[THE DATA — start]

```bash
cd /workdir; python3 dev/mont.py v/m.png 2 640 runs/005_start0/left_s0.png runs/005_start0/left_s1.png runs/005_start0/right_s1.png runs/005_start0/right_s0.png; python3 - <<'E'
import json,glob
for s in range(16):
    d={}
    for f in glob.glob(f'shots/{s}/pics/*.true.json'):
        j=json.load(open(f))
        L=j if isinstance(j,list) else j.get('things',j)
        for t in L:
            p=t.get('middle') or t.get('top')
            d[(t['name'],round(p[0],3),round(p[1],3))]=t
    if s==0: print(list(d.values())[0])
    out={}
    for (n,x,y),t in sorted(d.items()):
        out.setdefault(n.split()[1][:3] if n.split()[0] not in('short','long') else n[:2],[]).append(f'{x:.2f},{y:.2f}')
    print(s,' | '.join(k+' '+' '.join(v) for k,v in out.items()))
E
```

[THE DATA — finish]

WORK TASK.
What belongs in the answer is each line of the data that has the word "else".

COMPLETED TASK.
        L=j if isinstance(j,list) else j.get('things',j)
        out.setdefault(n.split()[1][:3] if n.split()[0] not in('short','long') else n[:2],[]).append(f'{x:.2f},{y:.2f}')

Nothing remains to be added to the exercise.